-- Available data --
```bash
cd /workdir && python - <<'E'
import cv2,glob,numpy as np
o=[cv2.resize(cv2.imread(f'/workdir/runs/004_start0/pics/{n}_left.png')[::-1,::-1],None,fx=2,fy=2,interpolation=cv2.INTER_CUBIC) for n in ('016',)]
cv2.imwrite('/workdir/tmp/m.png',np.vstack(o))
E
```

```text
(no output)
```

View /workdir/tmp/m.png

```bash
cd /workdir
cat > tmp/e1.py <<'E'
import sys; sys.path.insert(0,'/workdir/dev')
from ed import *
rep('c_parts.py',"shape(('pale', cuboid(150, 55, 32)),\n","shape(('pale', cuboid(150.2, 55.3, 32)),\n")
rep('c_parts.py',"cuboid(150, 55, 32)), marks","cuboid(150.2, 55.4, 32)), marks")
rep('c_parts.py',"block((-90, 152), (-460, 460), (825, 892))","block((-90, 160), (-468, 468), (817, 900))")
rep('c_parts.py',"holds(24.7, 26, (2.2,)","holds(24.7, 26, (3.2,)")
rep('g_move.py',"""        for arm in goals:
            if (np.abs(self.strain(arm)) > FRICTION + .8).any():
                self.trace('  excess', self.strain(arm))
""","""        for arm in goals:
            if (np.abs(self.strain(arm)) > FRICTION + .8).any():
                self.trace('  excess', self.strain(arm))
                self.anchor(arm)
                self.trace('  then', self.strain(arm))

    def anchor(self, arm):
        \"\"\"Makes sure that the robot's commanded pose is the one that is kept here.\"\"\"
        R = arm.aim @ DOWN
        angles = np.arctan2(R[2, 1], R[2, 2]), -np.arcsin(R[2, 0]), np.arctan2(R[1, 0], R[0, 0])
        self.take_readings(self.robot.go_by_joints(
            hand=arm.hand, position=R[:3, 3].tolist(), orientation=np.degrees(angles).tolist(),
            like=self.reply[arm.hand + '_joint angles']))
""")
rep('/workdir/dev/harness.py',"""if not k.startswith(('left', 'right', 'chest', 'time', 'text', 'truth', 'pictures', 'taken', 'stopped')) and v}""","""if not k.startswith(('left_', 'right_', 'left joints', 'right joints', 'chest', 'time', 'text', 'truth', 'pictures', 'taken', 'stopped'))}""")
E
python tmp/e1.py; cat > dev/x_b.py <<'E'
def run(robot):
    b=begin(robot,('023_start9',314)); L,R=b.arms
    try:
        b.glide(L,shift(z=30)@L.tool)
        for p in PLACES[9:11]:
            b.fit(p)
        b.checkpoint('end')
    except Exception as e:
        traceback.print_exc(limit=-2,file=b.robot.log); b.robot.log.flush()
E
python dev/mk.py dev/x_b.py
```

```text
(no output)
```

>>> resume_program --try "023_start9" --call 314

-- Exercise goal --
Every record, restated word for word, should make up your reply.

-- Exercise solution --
```bash
cd /workdir && python - <<'E'
import cv2,glob,numpy as np
o=[cv2.resize(cv2.imread(f'/workdir/runs/004_start0/pics/{n}_left.png')[::-1,::-1],None,fx=2,fy=2,interpolation=cv2.INTER_CUBIC) for n in ('016',)]
cv2.imwrite('/workdir/tmp/m.png',np.vstack(o))
E
```

```text
(no output)
```

View /workdir/tmp/m.png

```bash
cd /workdir
cat > tmp/e1.py <<'E'
import sys; sys.path.insert(0,'/workdir/dev')
from ed import *
rep('c_parts.py',"shape(('pale', cuboid(150, 55, 32)),\n","shape(('pale', cuboid(150.2, 55.3, 32)),\n")
rep('c_parts.py',"cuboid(150, 55, 32)), marks","cuboid(150.2, 55.4, 32)), marks")
rep('c_parts.py',"block((-90, 152), (-460, 460), (825, 892))","block((-90, 160), (-468, 468), (817, 900))")
rep('c_parts.py',"holds(24.7, 26, (2.2,)","holds(24.7, 26, (3.2,)")
rep('g_move.py',"""        for arm in goals:
            if (np.abs(self.strain(arm)) > FRICTION + .8).any():
                self.trace('  excess', self.strain(arm))
""","""        for arm in goals:
            if (np.abs(self.strain(arm)) > FRICTION + .8).any():
                self.trace('  excess', self.strain(arm))
                self.anchor(arm)
                self.trace('  then', self.strain(arm))

    def anchor(self, arm):
        \"\"\"Makes sure that the robot's commanded pose is the one that is kept here.\"\"\"
        R = arm.aim @ DOWN
        angles = np.arctan2(R[2, 1], R[2, 2]), -np.arcsin(R[2, 0]), np.arctan2(R[1, 0], R[0, 0])
        self.take_readings(self.robot.go_by_joints(
            hand=arm.hand, position=R[:3, 3].tolist(), orientation=np.degrees(angles).tolist(),
            like=self.reply[arm.hand + '_joint angles']))
""")
rep('/workdir/dev/harness.py',"""if not k.startswith(('left', 'right', 'chest', 'time', 'text', 'truth', 'pictures', 'taken', 'stopped')) and v}""","""if not k.startswith(('left_', 'right_', 'left joints', 'right joints', 'chest', 'time', 'text', 'truth', 'pictures', 'taken', 'stopped'))}""")
E
python tmp/e1.py; cat > dev/x_b.py <<'E'
def run(robot):
    b=begin(robot,('023_start9',314)); L,R=b.arms
    try:
        b.glide(L,shift(z=30)@L.tool)
        for p in PLACES[9:11]:
            b.fit(p)
        b.checkpoint('end')
    except Exception as e:
        traceback.print_exc(limit=-2,file=b.robot.log); b.robot.log.flush()
E
python dev/mk.py dev/x_b.py
```

```text
(no output)
```

>>> resume_program --try "023_start9" --call 314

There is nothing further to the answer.